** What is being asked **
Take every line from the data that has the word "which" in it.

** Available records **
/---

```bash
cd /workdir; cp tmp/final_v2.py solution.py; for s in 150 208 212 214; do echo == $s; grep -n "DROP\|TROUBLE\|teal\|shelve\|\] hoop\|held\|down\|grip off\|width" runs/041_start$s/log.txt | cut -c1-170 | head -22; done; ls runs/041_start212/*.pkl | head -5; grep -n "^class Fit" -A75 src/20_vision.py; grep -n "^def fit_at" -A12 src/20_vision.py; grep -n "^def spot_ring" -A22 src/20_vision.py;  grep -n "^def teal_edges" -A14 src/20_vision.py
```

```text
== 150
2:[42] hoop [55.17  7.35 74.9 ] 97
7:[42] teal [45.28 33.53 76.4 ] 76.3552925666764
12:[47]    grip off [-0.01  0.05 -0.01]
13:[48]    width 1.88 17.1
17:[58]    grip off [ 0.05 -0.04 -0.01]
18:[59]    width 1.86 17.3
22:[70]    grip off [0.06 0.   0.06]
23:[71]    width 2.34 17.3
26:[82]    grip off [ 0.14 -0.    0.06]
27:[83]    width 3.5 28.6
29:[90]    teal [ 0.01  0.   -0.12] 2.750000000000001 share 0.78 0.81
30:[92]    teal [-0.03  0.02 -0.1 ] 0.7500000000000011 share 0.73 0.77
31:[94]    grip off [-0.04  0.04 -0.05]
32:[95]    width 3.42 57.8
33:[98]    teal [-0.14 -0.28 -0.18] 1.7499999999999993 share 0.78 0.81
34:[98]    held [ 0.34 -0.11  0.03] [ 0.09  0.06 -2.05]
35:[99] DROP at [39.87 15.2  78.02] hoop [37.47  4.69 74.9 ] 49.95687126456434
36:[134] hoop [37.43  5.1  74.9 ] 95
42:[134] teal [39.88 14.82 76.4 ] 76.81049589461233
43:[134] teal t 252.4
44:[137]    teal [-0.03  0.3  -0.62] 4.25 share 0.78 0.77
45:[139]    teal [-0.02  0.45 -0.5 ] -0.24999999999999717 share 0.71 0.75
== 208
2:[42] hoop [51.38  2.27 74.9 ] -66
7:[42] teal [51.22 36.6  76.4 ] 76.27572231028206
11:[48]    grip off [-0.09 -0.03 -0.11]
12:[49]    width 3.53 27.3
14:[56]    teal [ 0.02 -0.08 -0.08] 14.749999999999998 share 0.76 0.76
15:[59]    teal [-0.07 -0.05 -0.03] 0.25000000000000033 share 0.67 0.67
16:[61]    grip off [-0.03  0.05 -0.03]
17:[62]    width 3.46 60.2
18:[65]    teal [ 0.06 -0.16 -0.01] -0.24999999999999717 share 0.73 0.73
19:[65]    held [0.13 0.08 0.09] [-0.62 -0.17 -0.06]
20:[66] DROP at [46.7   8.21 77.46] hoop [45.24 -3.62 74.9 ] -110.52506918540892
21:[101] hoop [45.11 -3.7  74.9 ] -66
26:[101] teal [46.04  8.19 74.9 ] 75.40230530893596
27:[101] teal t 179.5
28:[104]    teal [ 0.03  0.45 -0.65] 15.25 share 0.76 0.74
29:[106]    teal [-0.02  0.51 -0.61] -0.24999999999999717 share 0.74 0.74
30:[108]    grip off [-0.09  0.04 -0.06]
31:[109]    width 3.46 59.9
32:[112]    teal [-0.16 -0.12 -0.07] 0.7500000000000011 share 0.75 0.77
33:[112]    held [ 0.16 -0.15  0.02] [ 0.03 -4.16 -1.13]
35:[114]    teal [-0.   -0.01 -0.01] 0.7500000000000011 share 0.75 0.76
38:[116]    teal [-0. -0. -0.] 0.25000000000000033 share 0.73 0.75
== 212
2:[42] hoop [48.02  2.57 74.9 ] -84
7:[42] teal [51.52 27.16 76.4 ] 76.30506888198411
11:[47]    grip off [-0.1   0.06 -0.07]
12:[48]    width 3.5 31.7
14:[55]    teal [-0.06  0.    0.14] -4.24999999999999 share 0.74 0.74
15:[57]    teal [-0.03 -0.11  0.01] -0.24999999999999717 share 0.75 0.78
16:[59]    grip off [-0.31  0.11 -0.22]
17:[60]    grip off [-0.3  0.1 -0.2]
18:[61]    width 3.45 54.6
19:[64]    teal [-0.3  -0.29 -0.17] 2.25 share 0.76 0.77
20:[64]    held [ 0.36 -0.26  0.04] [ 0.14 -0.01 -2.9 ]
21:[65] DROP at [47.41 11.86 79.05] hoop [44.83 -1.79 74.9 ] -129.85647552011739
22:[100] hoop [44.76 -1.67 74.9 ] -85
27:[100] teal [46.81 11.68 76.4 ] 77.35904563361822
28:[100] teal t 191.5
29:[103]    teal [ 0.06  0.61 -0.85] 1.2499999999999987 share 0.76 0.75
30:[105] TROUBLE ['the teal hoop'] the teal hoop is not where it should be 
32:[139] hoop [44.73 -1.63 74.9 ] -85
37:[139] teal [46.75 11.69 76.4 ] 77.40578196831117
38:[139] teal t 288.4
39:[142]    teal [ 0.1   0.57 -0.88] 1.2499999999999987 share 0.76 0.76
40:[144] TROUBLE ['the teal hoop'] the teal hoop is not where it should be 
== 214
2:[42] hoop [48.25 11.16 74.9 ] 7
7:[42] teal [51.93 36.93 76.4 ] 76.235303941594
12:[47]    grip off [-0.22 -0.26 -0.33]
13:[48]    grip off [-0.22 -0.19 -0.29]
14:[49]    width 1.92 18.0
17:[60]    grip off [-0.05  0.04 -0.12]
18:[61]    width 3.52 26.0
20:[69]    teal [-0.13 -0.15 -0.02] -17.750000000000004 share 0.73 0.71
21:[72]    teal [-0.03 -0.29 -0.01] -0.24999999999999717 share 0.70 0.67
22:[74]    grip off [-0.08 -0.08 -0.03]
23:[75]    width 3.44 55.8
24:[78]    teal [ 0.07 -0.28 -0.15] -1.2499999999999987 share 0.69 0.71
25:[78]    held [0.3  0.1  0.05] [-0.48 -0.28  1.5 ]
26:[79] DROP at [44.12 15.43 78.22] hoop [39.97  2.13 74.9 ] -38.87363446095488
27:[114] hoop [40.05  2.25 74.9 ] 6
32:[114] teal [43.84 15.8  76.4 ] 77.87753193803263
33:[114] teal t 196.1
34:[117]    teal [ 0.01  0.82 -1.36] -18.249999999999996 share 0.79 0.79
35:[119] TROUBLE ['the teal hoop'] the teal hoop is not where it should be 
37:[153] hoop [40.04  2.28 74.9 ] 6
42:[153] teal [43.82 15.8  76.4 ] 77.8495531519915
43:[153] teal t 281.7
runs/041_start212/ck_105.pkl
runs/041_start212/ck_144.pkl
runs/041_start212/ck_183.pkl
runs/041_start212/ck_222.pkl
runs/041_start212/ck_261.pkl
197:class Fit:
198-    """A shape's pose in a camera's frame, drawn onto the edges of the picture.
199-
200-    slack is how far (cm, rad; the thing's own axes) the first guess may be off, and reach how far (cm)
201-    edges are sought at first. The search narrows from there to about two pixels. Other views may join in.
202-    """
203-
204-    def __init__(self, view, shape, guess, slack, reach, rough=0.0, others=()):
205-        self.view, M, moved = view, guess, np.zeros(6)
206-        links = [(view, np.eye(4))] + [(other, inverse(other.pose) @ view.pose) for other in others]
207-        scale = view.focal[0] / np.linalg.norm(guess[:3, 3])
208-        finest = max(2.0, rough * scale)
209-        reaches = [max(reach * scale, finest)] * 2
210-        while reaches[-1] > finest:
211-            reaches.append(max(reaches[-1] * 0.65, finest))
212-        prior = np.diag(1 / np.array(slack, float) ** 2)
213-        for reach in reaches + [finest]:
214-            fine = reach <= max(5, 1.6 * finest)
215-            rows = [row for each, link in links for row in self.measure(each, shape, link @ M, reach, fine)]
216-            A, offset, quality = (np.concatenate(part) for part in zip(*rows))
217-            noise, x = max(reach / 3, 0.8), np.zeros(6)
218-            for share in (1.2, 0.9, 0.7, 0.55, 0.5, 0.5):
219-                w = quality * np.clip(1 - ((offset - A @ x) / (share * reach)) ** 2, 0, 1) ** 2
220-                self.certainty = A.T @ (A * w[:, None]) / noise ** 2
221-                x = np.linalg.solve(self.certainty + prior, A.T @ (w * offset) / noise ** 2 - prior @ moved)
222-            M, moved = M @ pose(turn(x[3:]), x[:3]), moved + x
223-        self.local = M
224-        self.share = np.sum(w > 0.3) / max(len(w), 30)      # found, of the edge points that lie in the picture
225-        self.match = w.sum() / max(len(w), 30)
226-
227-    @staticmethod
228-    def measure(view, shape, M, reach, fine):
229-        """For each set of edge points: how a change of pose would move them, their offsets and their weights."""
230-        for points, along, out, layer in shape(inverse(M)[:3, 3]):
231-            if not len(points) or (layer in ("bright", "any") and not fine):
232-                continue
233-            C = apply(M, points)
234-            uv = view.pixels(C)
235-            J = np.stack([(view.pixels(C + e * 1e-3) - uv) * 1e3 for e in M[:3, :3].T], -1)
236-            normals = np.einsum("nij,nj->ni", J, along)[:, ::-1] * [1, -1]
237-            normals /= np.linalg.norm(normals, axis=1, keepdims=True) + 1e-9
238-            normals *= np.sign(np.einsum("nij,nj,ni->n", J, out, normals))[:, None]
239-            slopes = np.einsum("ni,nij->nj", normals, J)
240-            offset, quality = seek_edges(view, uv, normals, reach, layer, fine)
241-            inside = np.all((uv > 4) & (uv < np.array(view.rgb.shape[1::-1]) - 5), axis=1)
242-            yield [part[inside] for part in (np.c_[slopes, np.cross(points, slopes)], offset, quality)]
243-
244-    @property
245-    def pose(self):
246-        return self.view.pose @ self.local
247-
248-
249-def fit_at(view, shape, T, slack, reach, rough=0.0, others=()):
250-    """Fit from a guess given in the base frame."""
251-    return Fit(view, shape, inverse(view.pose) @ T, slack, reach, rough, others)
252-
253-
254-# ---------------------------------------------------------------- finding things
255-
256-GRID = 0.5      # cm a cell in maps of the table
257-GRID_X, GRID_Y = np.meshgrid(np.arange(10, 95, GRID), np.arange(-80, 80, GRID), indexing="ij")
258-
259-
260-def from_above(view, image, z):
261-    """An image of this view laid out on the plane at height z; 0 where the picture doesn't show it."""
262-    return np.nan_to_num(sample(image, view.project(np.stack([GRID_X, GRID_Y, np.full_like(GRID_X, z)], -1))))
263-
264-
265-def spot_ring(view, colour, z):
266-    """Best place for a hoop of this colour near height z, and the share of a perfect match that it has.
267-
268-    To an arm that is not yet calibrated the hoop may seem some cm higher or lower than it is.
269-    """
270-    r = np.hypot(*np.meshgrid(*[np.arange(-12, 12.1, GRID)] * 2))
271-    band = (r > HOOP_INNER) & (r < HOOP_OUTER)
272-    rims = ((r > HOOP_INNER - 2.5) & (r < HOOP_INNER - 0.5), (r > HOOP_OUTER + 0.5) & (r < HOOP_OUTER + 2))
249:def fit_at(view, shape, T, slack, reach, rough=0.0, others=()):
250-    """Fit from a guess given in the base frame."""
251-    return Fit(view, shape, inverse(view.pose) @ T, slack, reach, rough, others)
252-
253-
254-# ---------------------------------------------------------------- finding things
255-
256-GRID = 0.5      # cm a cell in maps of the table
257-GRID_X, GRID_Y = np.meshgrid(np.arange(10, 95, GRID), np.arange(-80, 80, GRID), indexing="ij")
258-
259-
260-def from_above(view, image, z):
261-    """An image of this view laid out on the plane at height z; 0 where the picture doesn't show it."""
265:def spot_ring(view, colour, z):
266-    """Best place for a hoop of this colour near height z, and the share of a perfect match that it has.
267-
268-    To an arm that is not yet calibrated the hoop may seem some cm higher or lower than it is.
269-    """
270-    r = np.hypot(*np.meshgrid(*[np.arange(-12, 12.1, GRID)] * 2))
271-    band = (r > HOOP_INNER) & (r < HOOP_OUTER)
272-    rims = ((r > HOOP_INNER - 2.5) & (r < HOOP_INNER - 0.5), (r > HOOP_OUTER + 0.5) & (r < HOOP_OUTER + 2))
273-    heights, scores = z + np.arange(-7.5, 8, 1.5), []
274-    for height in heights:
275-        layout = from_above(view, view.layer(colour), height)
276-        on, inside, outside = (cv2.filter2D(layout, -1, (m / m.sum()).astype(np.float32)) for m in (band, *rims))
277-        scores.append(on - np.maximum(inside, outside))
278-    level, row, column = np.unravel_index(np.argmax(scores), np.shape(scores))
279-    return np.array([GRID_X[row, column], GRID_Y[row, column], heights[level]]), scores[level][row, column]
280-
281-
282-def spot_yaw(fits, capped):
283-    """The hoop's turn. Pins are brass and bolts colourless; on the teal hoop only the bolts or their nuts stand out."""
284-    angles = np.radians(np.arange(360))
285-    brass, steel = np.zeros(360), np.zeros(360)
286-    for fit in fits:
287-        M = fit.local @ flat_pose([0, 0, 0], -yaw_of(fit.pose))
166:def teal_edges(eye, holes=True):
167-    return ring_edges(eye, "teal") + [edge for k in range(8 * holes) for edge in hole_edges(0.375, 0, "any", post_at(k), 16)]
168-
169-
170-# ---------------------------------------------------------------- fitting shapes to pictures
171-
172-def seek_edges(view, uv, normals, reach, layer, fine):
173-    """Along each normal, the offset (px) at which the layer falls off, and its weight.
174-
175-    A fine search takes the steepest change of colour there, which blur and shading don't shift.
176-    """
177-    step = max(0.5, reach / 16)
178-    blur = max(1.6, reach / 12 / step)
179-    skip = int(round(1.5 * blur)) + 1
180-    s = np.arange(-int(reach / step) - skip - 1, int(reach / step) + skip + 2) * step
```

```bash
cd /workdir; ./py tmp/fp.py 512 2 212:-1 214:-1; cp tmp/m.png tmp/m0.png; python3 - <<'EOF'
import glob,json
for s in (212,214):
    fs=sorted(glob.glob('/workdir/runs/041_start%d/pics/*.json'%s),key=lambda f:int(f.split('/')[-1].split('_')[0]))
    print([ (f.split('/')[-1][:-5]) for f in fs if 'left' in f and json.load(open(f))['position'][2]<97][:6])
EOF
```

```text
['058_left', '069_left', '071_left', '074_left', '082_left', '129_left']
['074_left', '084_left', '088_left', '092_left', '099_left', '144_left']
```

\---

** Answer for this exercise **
173-    """Along each normal, the offset (px) at which the layer falls off, and its weight.
175-    A fine search takes the steepest change of colour there, which blur and shading don't shift.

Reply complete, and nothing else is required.